- Born: c. 1501 Scotland
- Died: 5 July 1565 near Strabane, Tír Eoghain, Ireland
- Title: 6th Clan Chief
- Predecessor: Alexander MacDonald, 5th of Dunnyveg
- Successor: Archibald MacDonald, 7th of Dunnyveg
- Spouse: Lady Agnes Campbell

= James MacDonald, 6th of Dunnyveg =

Scottish-Gaelic lord

James MacDonald (Note: Also anglicised MacDonnell and MacConnel) (Scottish Gaelic: Séamus Mac Dhòmhnaill; c. 1501 – 5 July 1565), 6th Chief of Clan MacDonald of Dunnyveg, was a Scottish-Gaelic lord.

==Biography==
MacDonald was the son of Alexander MacDonald, lord of Islay and Kintyre (Cantire), and Catherine MacDonald, daughter of the Lord of Ardnamurchan.

His wife was Lady Agnes Campbell, daughter of Colin Campbell, 3rd Earl of Argyll and his wife Lady Jean Gordon. They married in 1545, forming an alliance. The same year, he was elected Lord of the Isles, making MacDonald and Campbell significant figures in Scotland.

To further solidify the bond between the families, the Earl of Argyll granted MacDonald his "four score merklands" of Ardnamurchan, to be held by MacDonald under the Earl and his successors, and with seisin following immediately after. MacDonald had to pay 1000 merks for these lands, which was considerably under their real value.

He organised the release of his brother, Sorley Boy MacDonnell, in 1551, in exchange for George Bustsyde, a prisoner he held after a battle on the island of Reachrainn (now Rathlin Island).

In 1560, James MacDonald and the Earl of Argyll made a bond to resist any French incursions in Ireland, but MacDonald changed his position after Mary, Queen of Scots returned from France to rule Scotland in person, and his wife was received at court.

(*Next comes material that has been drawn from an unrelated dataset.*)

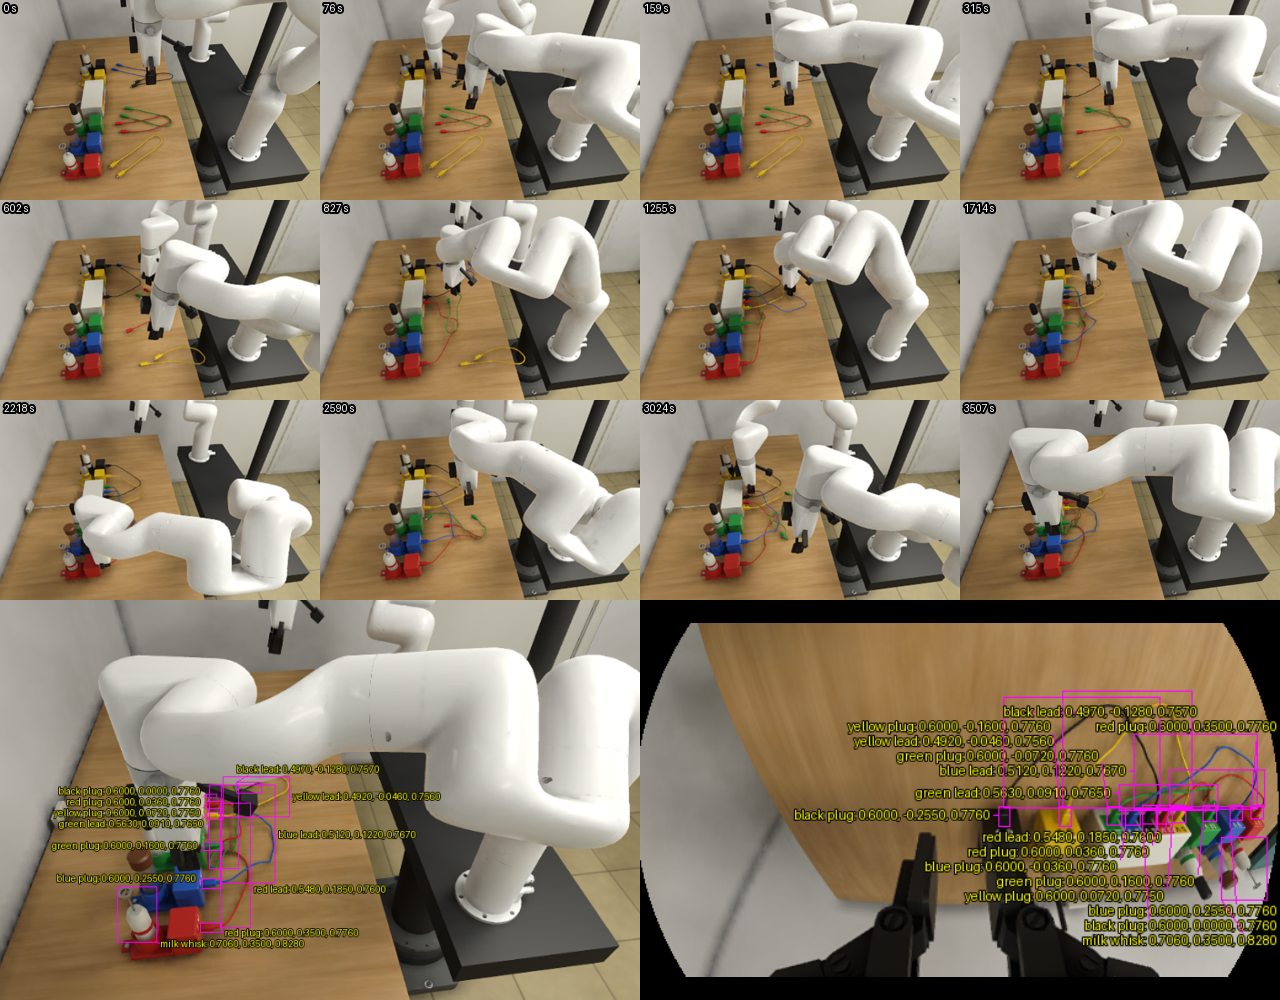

During the Battle of Glentasie on 2 May 1565, MacDonald and Sorley Boy were captured by Shane O'Neill and imprisoned. MacDonald succumbed to his wounds shortly after being captured, while being imprisoned at Castle Crocke, near Strathbane.

==Family==
By his wife, Agnes, daughter of Colin Campbell, 3rd Earl of Argyll and Lady Jean Gordon, he was the father of:
- Archibald MacDonald, 7th of Dunnyveg, died without issue in 1569.
- Angus MacDonald, 8th of Dunnyveg, died circa 1613.
- Ranald MacDonald of Smerby, married a daughter of Bannatyne of Kames, died 1616.
- Coll MacDonald, died at Eilean Mor Cormac.
- Donald Gorm MacDonald of Carey, killed during the Battle of Ardnaree, Ireland in 1586.
- Alexander Carragh MacDonald of Glenarm, also killed during the Battle of Ardnaree, Ireland in 1586.
- Finola MacDonald, married Sir Hugh O'Donnell, Chief of Clan O'Donnell and King of Tír Chonaill. Through him she became the mother to Red Hugh O'Donnell, Rory O'Donnell, 1st Earl of Tyrconnell, and Cathbar O'Donnell.